Elise Martin était une sacrée dame, une femme de conviction. Elle a été institutrice aux Portes-en-Ré de 1917 à 1942. Depuis le 15 septembre 2013 l’école élémentaire du village porte son nom, à l’issue d’une cérémonie émouvante qui a réuni ses descendants, les élus, et ceux et celles qui l’ont connue lorsqu’elle enseignait dans la commune.
Reportons en arrière et imaginons une jeune femme de 24 ans, née à Thou en Charente inférieure, qui débarque à l’île de Ré en 1914 avec un certificat d’aptitude pédagogique tout neuf, voyant s’accomplir ainsi son rêve de devenir institutrice.
Voici comment son fils, Claude Martin, a évoqué sa mère, en ce dimanche de fête.

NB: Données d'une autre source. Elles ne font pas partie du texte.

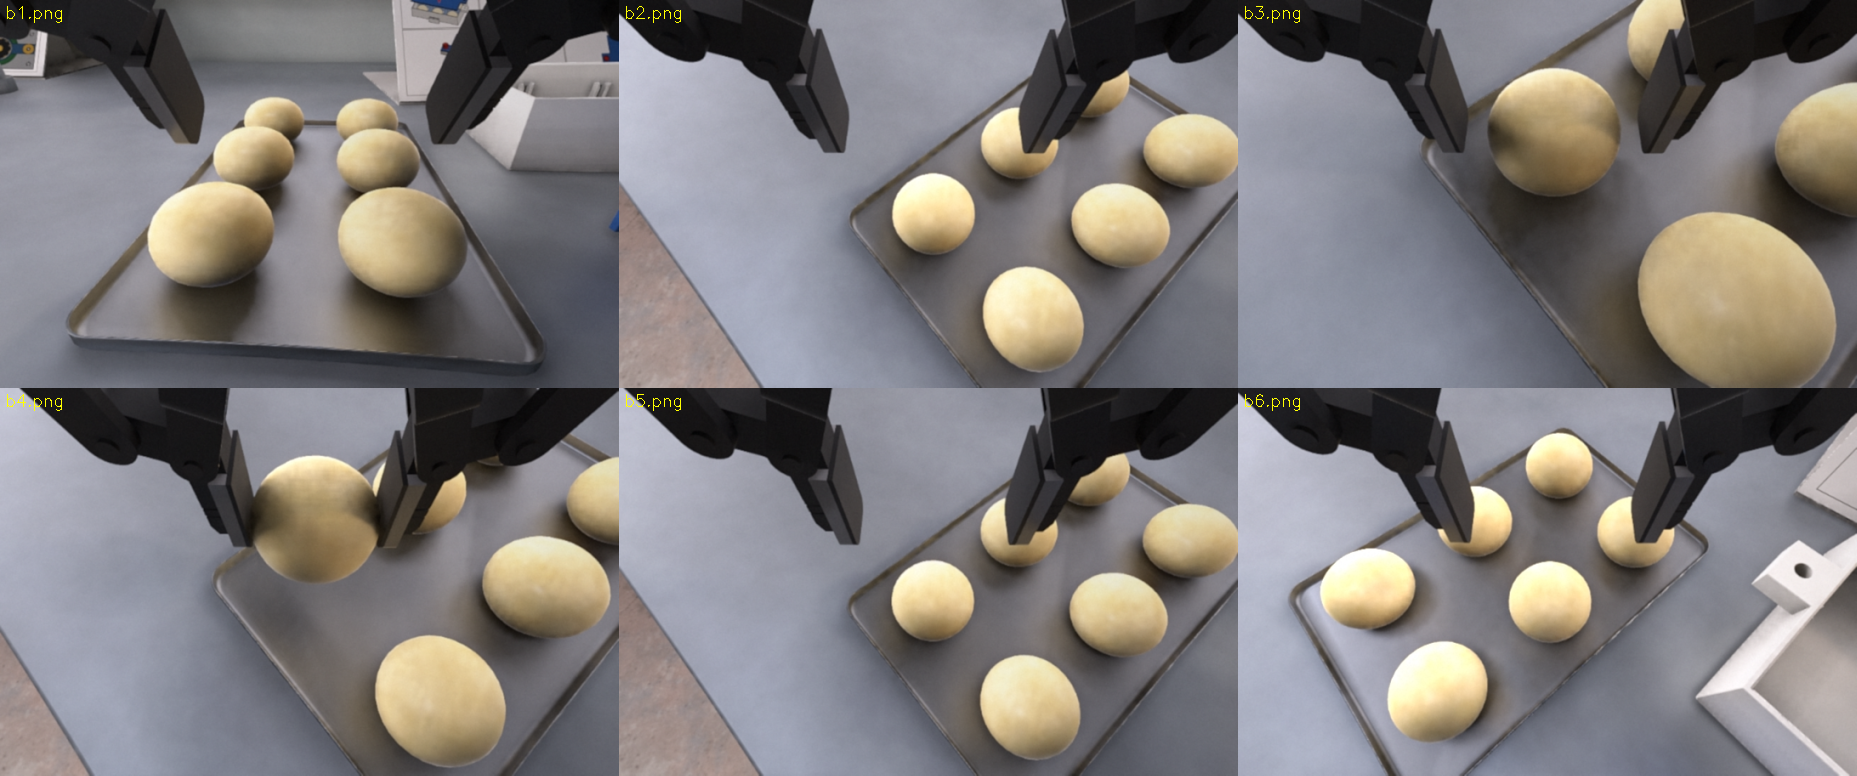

« Elise Vergé que l’on honore aujourd’hui est née le 14 janvier 1890. Son prénom était Emilienne mais on l’appellera toujours Elise. Elle était la fille d’André-Adonis Vergé et de Nancy Breu. Elise sera l’aînée de huit filles. Au port de La Pallice, son père est employé du port, avec quelques autres il fonde le syndicat des dockers. Il se fera beaucoup d’amis, beaucoup d’ennemis aussi. Pour sa famille, sa vision n’est pas non plus conservatrice. Il n’a que des filles, il veut qu’elles deviennent libres et indépendantes, comme des garçons. Il veut qu’elles fassent des études. Elise Vergé est très bonne élève. Elle obtient son certificat d’études primaires, son brevet élémentaire, son brevet supérieur, puis entre à l’Ecole Normale d’Institutrices. Le 11 novembre 1914, le recteur de l’académie de Poitiers lui accorde son certificat d’aptitude pédagogique. La Grande guerre venait de commencer.
Elle est nommée à La Couarde. Elle en est déçue. L’île de Ré était une terre exotique qu’il fallait atteindre au bout de deux heures de navigation. Ce n’était pas Saint-Pierre et Miquelon, mais presque. Elle est reçue très gentiment par les instituteurs de l’école, Monsieur et Madame Turbet, qui lui faciliteront son installation. Elle entreprend alors son beau métier d’enseignante, avec la conscience professionnelle qui l’animera toute sa vie. Elle demande néanmoins son changement, car elle n’avait pas perdu l’espoir d’enseigner sur le continent. La réponse qu’elle reçut fin 1917 la décevra encore plus. Elle est nommée aux Portes-en-Ré, un village pauvre, bien plus petit que La Couarde, au-delà du phare des Baleines, au milieu des dunes et des marais salants.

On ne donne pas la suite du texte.